We used the CellMiner tool to mine for drug response correlating to expression data of the NCI-60 cell lines55. As previously published, corresponding genes were used to generate patient specific drug response scores (DRS) using correlation coefficients as weighting factors56. Thereby, DRS represent a statement on a potential drug response based on the level of expression of a certain gene product. Hence, a positive DRS is a prediction of a drug sensitivity, as the underlying investigations correlated tumor model response to a certain level of gene product expression. However, a negative DRS does not predict a therapy resistance, but a non-response to the drug.

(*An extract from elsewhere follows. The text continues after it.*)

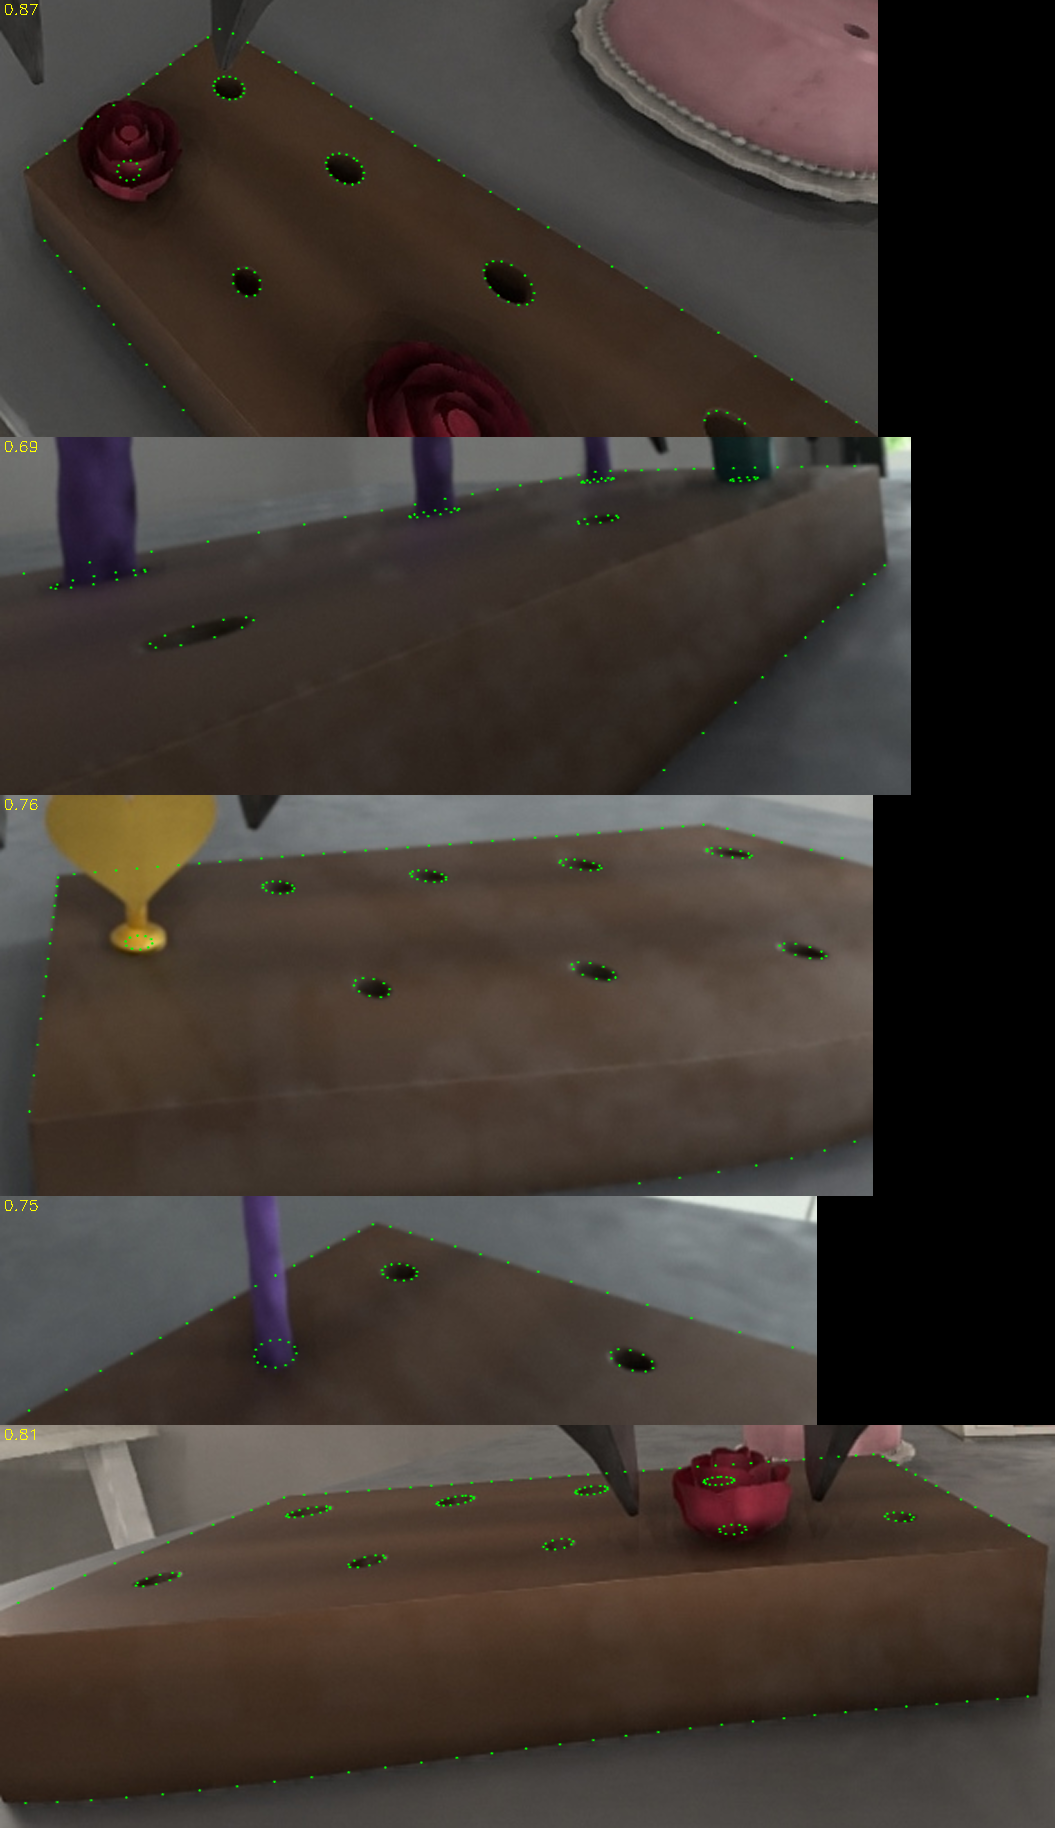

Molecular subtype analysis

To investigate potential differences in the distribution of the identified targetable genes across the molecular subtypes18, we performed logistic regression coupled to an ANOVA independently for each gene. We excluded samples not covered by the consensus definition (n = 6) as well as those assigned as “NE-like” (due to the small size of this group, n = 6). The null hypothesis for this test is that the molecular subtype has no influence on the mutation prevalence.

Using the Kruskal–Wallis rank sum test, we compared the DRS scores across the molecular subtypes independently for each available drug. For this analysis, we only considered the 405 patients having DRS information available and again excluded patients without a subtype definition and those belonging to the “NE-like” subtype, due to low sample sizes.

In both cases, multiple testing correction was applied using the Benjamini–Hochberg method.